長く続く超低金利時代。銀行に単にお金を預けているだけでは、資産を効率よく増やすことはできません。「投資をしないと賢くお金を増やせない」と多くの人が考えるのも、あながち間違ったことではありません。しかし、投資初心者を狙った詐欺が横行しているのも事実です。投資詐欺にはどのような手口があるのか、また、どのように詐欺を見破ることができるのか探っていきましょう。

まずは最新の投資詐欺の手口を知ろう

投資詐欺に騙されないためには、「投資詐欺の手口を知っておくことが大切」です。よくある投資詐欺の手口を紹介しますので、似たような話を持ちかけられた場合は、注意することが必要です。

未公開株

「まだ市場に公開されていない株式だけど、上場したら2倍にも3倍にも価格が高くなるから」と言われて、零細企業の非公開株券や架空会社の株券を売りつけられることがあります。

確かに新規上場株(IPO)を購入してすぐに売却すると、購入価格の数倍の価格がつくことも多く、株式投資の中では確実性の高い投資として知られています。しかし、未公開株や非公開株の話は、IPOとは異なりますので、話を持ち掛けられた場合には正しい情報であるのか根拠を確認することが大切です。

投資セミナー

投資に役立つ話が聞けるセミナーはたくさんあります。しかし、中にはわざわざお金を払って聞く価値がないような高額のセミナーや、セミナーと言いつつ特定の銘柄や企業に投資させようとする会合もあります。

仮想通貨

最近、よく問題になる「仮想通貨」ですが、仮想通貨自体は違法なものでも詐欺まがいのものでもありません。実際に仮想通貨に投資をして利益を得ている人もいますし、仮想通貨を使った事業も数多くあります。

しかし、危険性があることも事実です。「今買っておくのがお得」とか「絶対に将来高くなるから」という勧誘話で、損失を受けたという事例もあります。言葉を鵜呑みにするのではなく、流通量や流通域、リスクなどをしっかりと把握してから投資するようにしましょう。

バイナリーオプション

為替が上がるか下がるかの二者択一で投資ができる「バイナリーオプション」。投資や為替への深い知識がなくても参加できる気軽さから、人気の投資方法の1つとなっていますが、為替が上がるか下がるかの結果がわずか数秒で出るため、ギャンブルと同じく中毒性が高く、何度も繰り返して損失が急増する可能性もありますので注意が必要です。

架空事業への投資

「絶対に伸びる業種だから」「上場すれば元手の何倍にもなるから」と、架空事業への投資を勧める詐欺も横行しています。
儲け話を持ちかけられたときは、主催者が信用できるかどうかはもちろんのこと、その事業が実体を持つのか、資金計画に無茶な点はないのかもかならずチェックするようにしてください。

劇場型詐欺

複数の詐欺師が組織的に動くことで、あたかもお芝居の登場人物の1人になったかのような騙され方をしてしまうことを「劇場型詐欺」と言います。
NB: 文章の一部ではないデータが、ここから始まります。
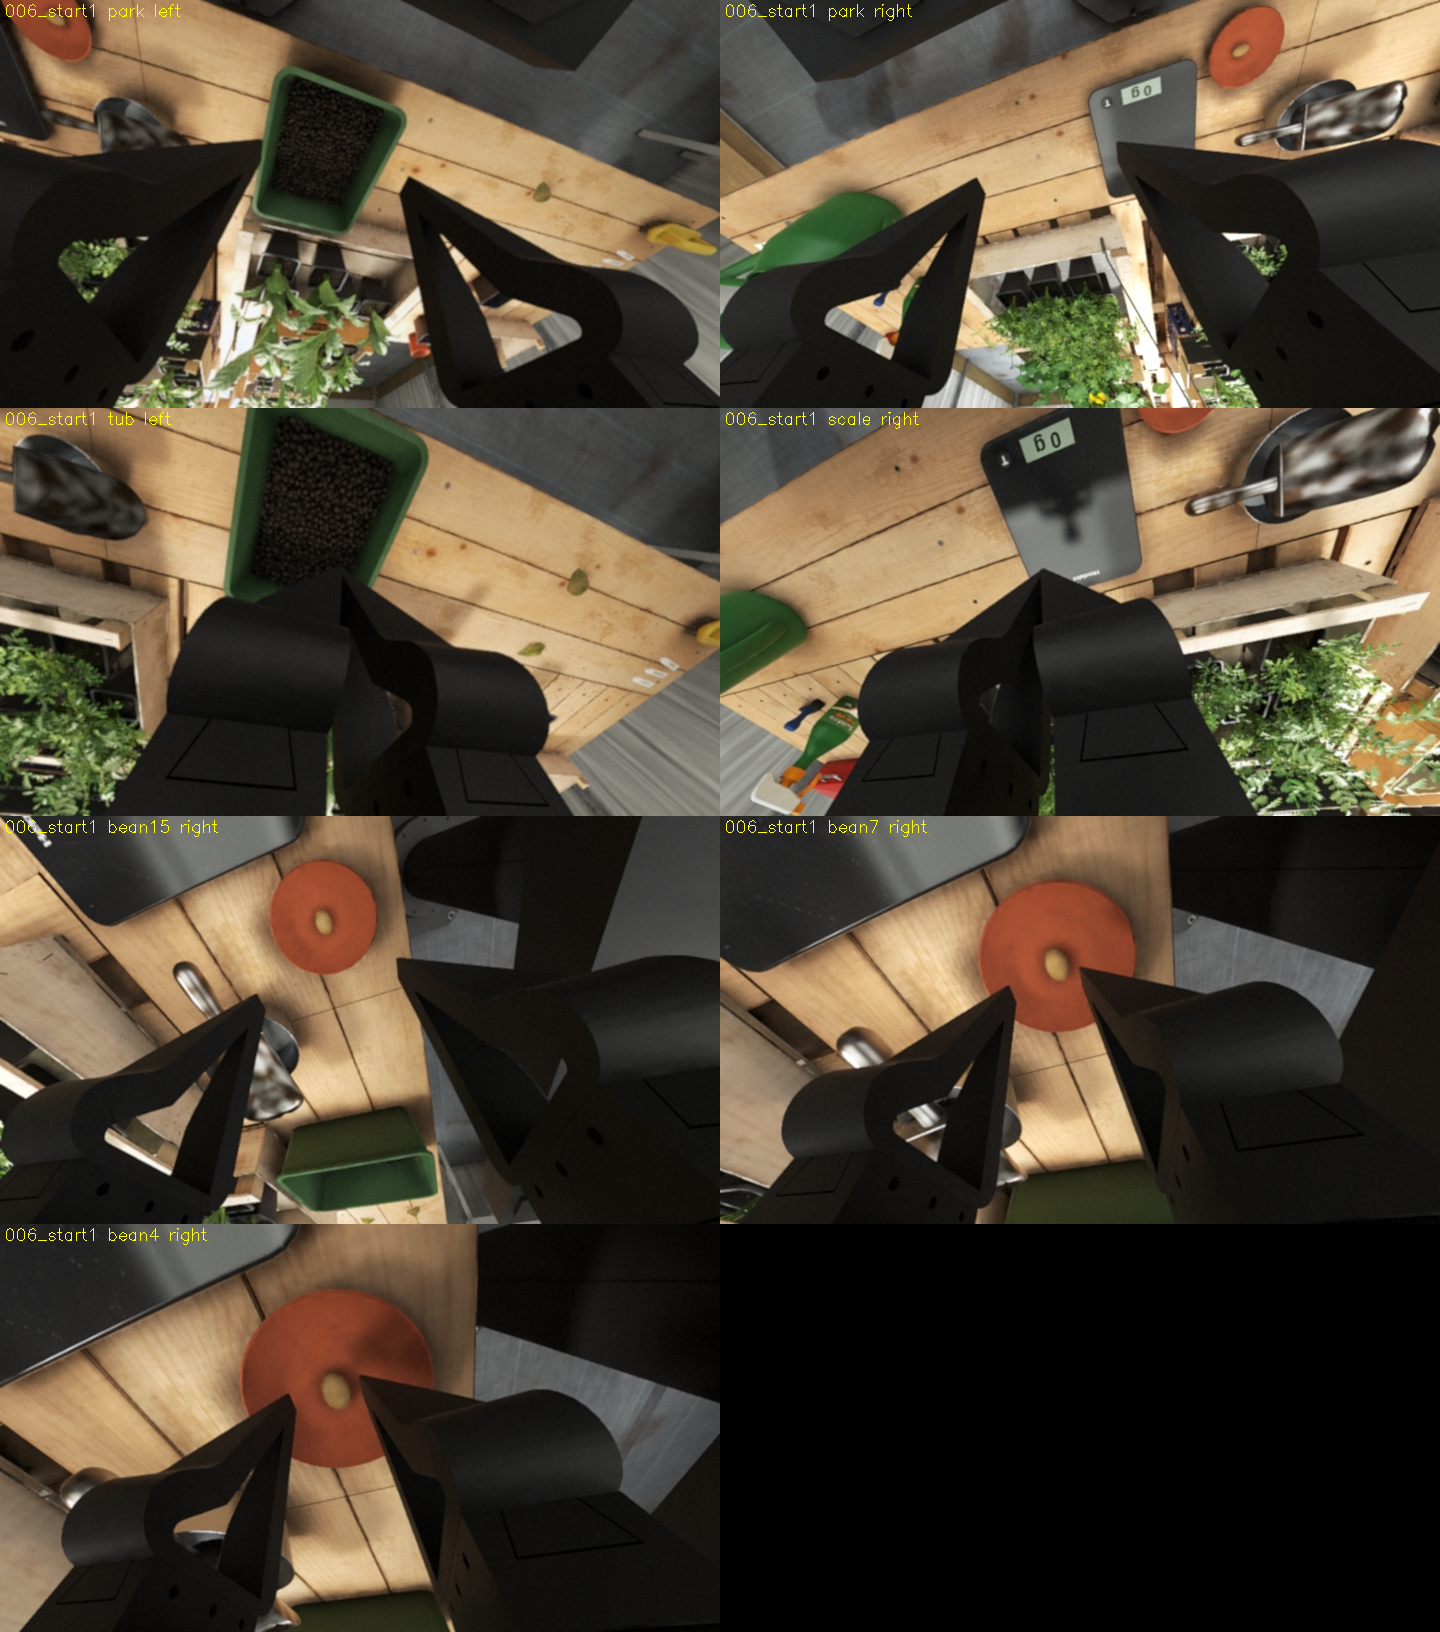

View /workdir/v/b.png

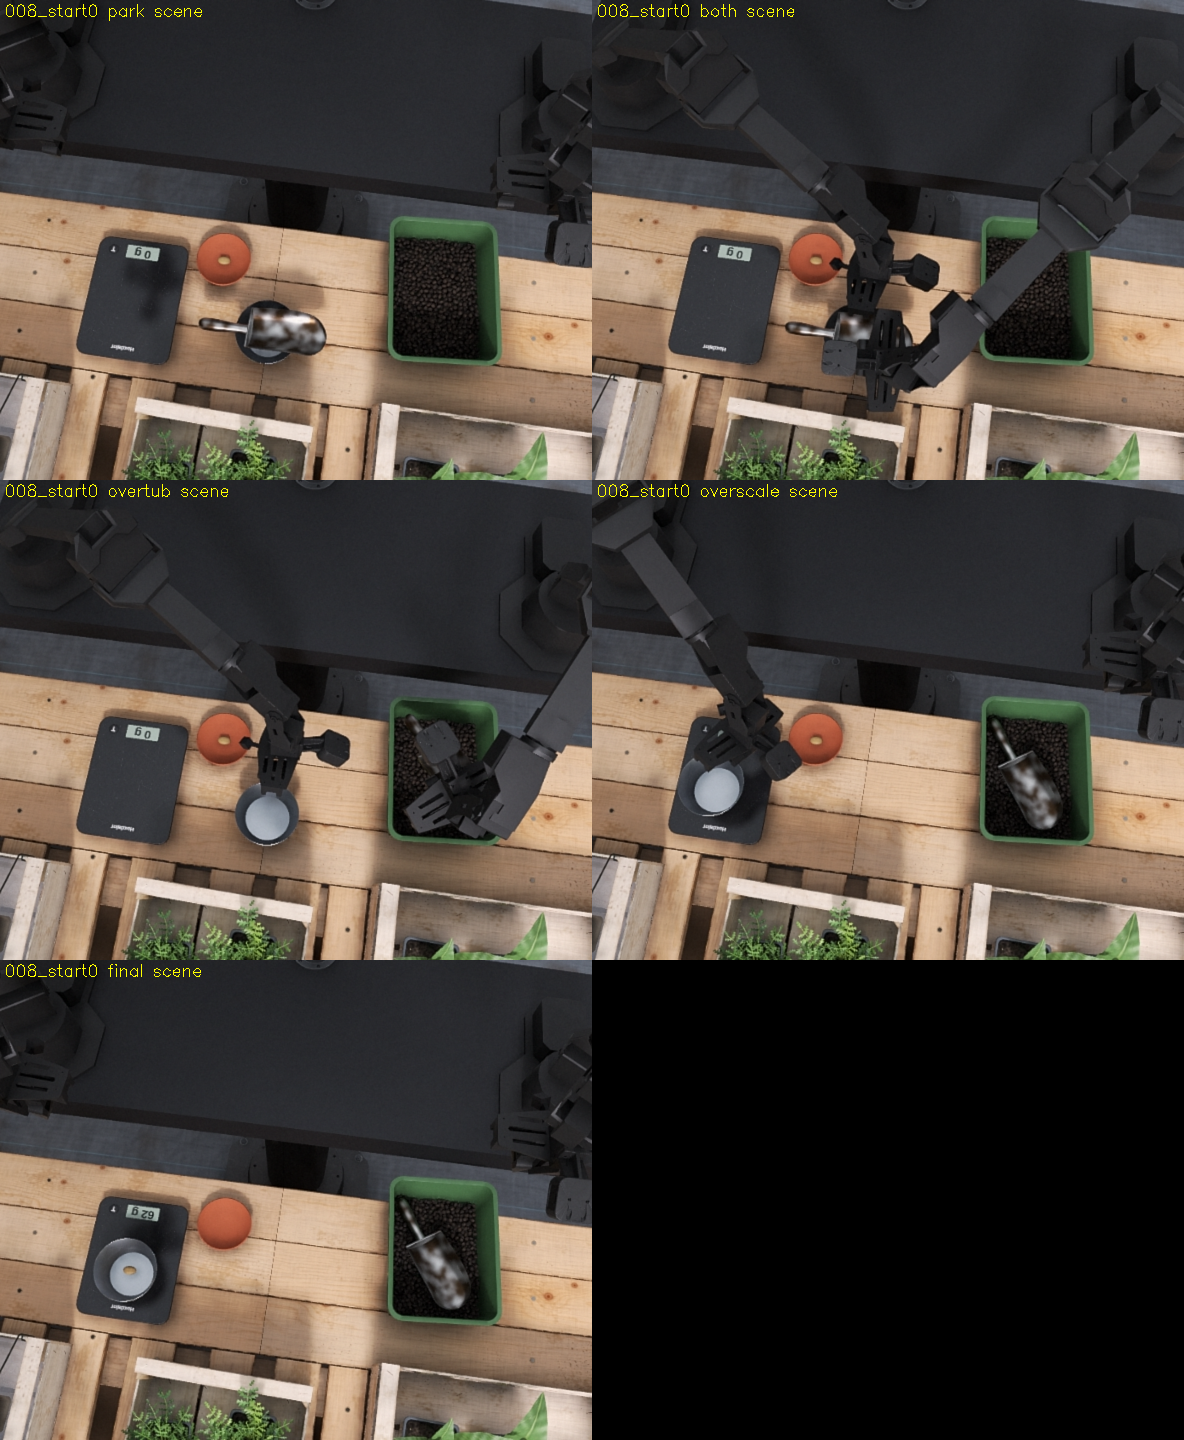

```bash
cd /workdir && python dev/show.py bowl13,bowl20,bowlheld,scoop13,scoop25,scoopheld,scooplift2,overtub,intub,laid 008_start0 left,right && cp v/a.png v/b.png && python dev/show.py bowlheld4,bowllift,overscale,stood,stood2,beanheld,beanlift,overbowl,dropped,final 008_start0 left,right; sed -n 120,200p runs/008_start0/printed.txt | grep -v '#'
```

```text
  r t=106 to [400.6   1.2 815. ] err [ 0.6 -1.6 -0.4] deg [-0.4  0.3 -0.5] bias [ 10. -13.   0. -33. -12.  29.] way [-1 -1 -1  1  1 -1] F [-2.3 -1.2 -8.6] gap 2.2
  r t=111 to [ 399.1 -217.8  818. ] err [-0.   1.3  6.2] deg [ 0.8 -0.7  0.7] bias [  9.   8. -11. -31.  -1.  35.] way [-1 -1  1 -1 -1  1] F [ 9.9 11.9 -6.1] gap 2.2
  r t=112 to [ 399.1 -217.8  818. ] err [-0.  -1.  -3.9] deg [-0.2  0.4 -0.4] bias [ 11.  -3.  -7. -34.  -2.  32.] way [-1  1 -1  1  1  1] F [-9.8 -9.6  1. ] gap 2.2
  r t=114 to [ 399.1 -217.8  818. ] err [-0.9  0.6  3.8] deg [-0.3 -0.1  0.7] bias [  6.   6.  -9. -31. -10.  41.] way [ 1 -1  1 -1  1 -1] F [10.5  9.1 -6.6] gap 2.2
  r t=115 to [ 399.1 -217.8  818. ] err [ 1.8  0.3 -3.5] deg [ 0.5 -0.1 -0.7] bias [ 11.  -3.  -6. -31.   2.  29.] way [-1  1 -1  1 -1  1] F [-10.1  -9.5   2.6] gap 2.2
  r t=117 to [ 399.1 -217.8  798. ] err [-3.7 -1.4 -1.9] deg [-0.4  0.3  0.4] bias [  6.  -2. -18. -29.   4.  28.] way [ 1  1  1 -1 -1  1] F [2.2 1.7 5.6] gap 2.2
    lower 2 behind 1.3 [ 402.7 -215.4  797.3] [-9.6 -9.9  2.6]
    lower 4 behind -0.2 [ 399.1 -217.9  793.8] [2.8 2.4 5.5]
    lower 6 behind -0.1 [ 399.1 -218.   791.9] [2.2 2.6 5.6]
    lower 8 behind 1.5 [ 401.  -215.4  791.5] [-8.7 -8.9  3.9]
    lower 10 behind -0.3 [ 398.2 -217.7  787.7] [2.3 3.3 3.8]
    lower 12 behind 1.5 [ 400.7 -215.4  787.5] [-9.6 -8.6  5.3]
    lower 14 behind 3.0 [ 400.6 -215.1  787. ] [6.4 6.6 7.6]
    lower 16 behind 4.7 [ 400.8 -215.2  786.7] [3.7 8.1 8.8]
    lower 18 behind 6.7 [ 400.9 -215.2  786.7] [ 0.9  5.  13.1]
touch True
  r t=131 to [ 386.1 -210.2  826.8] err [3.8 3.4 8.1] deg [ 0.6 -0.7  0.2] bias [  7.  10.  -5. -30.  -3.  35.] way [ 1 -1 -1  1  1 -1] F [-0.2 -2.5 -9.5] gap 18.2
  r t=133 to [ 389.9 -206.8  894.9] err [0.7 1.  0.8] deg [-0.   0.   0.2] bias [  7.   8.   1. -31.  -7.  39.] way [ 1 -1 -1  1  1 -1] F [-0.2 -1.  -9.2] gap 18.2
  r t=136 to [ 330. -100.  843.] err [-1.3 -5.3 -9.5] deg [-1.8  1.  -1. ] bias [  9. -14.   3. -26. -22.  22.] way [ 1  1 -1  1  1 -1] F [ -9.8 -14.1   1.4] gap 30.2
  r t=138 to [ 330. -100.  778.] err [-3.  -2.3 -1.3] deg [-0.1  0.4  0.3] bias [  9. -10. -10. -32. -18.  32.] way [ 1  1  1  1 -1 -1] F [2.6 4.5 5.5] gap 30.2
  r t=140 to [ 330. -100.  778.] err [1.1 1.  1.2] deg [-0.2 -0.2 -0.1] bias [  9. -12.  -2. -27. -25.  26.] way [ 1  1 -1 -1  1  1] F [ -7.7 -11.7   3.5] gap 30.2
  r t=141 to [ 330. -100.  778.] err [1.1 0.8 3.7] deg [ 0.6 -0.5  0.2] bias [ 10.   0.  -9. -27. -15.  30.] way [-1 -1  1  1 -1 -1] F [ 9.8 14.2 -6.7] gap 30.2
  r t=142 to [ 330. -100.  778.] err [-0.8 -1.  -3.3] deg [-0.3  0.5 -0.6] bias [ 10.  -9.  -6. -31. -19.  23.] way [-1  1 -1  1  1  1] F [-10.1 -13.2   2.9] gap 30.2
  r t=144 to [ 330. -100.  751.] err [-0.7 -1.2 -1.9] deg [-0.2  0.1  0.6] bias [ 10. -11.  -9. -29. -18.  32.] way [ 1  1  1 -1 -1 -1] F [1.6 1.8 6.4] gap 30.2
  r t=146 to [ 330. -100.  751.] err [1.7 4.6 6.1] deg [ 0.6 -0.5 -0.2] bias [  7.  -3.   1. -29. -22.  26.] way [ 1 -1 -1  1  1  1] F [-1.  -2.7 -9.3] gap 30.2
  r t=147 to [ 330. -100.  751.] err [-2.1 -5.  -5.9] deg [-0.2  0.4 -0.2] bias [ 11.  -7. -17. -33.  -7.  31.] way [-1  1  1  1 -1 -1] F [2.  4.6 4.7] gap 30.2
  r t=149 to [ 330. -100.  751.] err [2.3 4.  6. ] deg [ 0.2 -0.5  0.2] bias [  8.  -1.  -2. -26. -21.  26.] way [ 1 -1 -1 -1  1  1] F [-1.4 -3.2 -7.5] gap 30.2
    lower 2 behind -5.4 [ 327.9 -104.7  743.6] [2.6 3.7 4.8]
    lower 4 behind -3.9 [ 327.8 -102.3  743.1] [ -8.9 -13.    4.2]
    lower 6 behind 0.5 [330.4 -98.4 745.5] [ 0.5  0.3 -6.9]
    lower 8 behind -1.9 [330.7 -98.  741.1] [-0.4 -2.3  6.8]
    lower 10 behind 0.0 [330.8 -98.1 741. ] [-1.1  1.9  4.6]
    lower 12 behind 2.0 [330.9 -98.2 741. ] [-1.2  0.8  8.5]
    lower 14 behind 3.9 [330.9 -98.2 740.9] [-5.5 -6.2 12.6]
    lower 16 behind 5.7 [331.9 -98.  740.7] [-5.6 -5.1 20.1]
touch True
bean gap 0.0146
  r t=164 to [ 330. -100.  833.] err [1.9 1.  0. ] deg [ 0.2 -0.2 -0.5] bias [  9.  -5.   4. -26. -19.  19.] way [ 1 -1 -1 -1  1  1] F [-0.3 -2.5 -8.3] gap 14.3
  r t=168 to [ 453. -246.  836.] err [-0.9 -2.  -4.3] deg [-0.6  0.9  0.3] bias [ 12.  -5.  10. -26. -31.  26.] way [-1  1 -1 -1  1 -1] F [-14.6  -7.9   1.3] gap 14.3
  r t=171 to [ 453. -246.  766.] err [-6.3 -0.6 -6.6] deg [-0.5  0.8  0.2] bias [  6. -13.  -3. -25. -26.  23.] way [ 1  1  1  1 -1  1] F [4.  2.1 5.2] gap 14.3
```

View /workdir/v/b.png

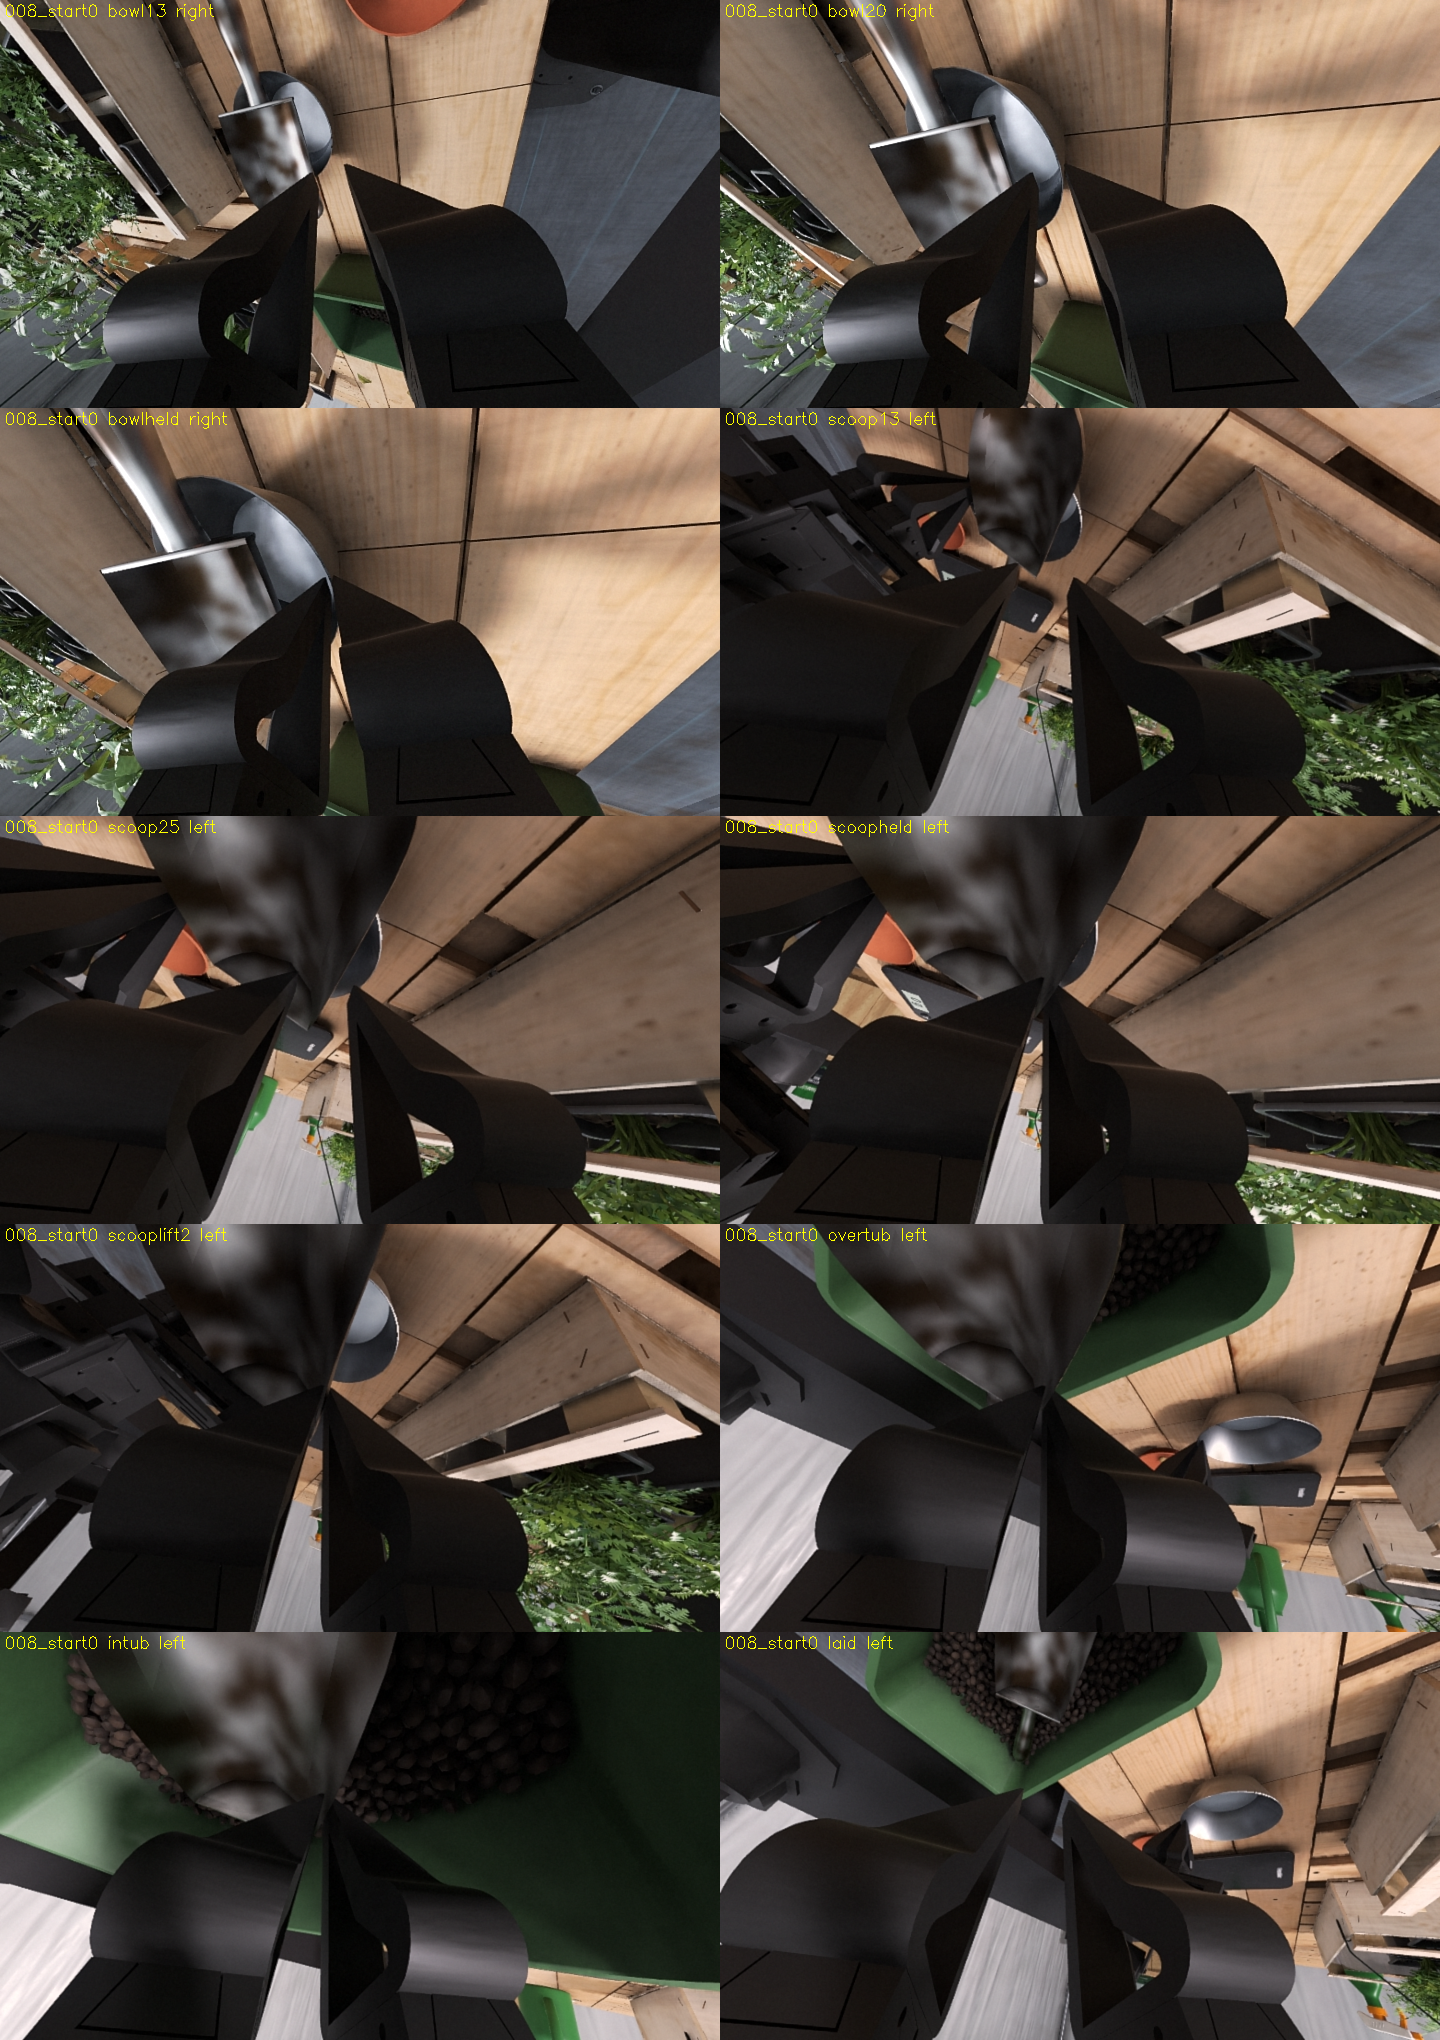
例えば、Aという人物から投資話を持ち込まれてあなたが騙されそうになったところを、Bという人物に「それは騙されているよ」と注意を受け、Bのおかげで被害を出さずに済んだとします。徐々にBという人物を信じるようになってきたときにBからCという証券アナリストを紹介され、Cに「このファンドには投資すべき」と勧められます。

BだけでなくDという顧客もCが勧めるファンドに投資をすることで、「このファンドは安心だろう」と、ついあなたも信用して投資してしまうのではないでしょうか。しかし、実際のところはA・B・C・Dいずれもがグルで、組織的にあなたを騙していた…ということがあるのです。

信頼できる業者と安心できる商品

いくつかの代表的な投資詐欺を紹介しました。しかし、もっと複雑な手口やインターネットを使った手口、知人を装う手口などさまざまな詐欺方法がありますので、騙されずに投資をすることは容易なことではありません。信頼できる業者の見分け方、安心できる商品の見分け方について探っていきましょう。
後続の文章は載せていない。